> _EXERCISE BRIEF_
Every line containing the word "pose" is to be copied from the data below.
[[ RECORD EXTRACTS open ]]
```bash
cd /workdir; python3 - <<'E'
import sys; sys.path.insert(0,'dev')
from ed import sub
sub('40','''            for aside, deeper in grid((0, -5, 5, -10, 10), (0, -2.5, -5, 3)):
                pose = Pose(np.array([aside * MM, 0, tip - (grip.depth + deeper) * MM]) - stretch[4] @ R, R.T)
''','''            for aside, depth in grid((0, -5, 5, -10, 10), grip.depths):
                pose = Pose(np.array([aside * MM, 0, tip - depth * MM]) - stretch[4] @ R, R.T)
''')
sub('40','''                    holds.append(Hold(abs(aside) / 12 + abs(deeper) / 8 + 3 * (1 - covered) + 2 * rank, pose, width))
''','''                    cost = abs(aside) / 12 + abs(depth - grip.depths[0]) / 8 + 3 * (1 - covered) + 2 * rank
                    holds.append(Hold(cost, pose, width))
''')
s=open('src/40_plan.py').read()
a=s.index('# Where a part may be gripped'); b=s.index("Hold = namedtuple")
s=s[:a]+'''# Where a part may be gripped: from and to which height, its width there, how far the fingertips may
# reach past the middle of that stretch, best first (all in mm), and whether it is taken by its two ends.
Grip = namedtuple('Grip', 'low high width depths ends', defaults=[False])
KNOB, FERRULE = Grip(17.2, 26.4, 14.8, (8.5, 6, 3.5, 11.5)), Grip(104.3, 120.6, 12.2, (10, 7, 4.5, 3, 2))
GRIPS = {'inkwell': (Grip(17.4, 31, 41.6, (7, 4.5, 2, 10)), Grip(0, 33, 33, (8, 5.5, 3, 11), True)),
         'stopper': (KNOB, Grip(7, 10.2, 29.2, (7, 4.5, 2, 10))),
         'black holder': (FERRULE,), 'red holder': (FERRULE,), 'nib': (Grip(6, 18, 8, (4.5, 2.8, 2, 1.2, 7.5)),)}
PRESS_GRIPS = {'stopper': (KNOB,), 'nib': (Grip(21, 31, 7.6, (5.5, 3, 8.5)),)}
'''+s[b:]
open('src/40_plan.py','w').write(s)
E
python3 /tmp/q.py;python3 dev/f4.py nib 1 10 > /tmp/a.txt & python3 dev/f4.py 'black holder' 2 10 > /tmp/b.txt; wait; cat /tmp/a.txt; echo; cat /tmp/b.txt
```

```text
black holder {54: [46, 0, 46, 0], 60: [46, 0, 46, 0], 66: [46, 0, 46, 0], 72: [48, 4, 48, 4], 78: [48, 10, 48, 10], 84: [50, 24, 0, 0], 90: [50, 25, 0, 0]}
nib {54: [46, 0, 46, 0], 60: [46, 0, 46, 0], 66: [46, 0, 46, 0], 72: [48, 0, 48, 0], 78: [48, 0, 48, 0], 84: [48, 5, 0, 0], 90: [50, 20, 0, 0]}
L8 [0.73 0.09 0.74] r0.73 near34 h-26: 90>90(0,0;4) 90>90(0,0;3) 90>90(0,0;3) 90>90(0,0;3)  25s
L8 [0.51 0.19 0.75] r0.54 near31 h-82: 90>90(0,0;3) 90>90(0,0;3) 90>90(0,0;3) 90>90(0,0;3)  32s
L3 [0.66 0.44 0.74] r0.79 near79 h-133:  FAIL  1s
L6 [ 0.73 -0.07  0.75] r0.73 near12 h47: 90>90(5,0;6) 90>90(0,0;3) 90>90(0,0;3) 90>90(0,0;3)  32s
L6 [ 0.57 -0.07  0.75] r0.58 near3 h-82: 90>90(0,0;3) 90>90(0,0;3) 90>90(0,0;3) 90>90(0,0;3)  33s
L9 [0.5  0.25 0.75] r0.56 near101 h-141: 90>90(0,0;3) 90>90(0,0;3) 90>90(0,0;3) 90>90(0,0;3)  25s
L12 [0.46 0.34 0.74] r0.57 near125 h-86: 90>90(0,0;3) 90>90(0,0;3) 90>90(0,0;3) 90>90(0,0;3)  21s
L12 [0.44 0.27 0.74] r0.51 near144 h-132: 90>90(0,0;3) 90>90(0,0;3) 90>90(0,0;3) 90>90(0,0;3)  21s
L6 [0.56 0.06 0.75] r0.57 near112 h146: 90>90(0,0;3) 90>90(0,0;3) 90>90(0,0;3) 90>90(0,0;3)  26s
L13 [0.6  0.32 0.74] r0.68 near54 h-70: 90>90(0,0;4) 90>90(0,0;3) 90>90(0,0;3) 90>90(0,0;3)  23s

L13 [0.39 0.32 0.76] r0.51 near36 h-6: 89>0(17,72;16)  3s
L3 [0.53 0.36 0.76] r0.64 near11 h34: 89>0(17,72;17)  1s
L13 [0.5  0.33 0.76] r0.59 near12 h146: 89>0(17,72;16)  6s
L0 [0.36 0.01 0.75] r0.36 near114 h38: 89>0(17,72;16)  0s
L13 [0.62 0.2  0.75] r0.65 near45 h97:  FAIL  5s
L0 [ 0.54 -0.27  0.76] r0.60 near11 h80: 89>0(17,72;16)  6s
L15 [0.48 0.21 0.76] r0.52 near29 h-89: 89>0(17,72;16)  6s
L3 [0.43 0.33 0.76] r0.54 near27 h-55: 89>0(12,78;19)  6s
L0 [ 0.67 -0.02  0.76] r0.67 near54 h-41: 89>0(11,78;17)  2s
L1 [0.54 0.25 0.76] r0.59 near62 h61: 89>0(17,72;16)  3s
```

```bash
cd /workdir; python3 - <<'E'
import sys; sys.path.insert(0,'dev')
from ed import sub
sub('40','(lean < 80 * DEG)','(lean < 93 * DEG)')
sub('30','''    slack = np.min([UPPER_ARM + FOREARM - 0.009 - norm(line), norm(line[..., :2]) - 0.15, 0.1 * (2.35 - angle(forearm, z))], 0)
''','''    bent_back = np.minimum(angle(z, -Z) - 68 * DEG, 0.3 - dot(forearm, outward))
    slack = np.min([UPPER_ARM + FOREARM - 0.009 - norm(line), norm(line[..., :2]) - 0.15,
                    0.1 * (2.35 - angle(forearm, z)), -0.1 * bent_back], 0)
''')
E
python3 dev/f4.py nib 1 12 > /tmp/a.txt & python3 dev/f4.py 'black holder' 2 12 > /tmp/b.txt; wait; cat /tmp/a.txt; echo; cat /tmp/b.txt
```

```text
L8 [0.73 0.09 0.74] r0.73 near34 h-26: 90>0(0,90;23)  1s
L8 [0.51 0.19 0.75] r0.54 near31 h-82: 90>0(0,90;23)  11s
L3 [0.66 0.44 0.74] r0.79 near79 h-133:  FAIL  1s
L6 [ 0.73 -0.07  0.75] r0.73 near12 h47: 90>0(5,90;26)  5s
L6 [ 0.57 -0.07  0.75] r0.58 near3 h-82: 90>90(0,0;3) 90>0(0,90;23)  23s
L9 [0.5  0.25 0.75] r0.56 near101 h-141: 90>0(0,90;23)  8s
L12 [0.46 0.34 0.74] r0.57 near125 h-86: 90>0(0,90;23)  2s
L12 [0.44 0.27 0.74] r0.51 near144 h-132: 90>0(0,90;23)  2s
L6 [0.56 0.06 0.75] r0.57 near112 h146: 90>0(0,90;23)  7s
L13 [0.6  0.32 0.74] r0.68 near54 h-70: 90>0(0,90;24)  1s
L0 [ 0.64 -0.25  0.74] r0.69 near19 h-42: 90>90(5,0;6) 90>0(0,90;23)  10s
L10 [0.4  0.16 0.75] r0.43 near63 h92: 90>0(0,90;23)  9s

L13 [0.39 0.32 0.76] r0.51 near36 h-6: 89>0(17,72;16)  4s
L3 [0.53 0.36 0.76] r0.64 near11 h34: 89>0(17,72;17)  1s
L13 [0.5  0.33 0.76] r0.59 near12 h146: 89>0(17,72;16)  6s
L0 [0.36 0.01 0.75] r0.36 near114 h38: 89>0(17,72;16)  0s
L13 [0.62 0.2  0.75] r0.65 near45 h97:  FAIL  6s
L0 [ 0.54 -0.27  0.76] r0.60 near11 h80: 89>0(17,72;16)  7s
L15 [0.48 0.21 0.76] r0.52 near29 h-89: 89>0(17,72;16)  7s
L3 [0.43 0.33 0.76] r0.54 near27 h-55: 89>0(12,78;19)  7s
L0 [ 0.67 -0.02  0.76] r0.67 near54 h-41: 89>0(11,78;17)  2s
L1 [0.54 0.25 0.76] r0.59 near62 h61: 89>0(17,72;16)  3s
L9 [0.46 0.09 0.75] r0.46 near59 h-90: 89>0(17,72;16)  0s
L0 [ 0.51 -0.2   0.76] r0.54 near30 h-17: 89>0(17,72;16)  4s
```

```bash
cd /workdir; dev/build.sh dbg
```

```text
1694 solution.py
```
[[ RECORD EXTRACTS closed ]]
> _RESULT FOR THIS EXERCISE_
                pose = Pose(np.array([aside * MM, 0, tip - (grip.depth + deeper) * MM]) - stretch[4] @ R, R.T)
                pose = Pose(np.array([aside * MM, 0, tip - depth * MM]) - stretch[4] @ R, R.T)
sub('40','''                    holds.append(Hold(abs(aside) / 12 + abs(deeper) / 8 + 3 * (1 - covered) + 2 * rank, pose, width))
                    holds.append(Hold(cost, pose, width))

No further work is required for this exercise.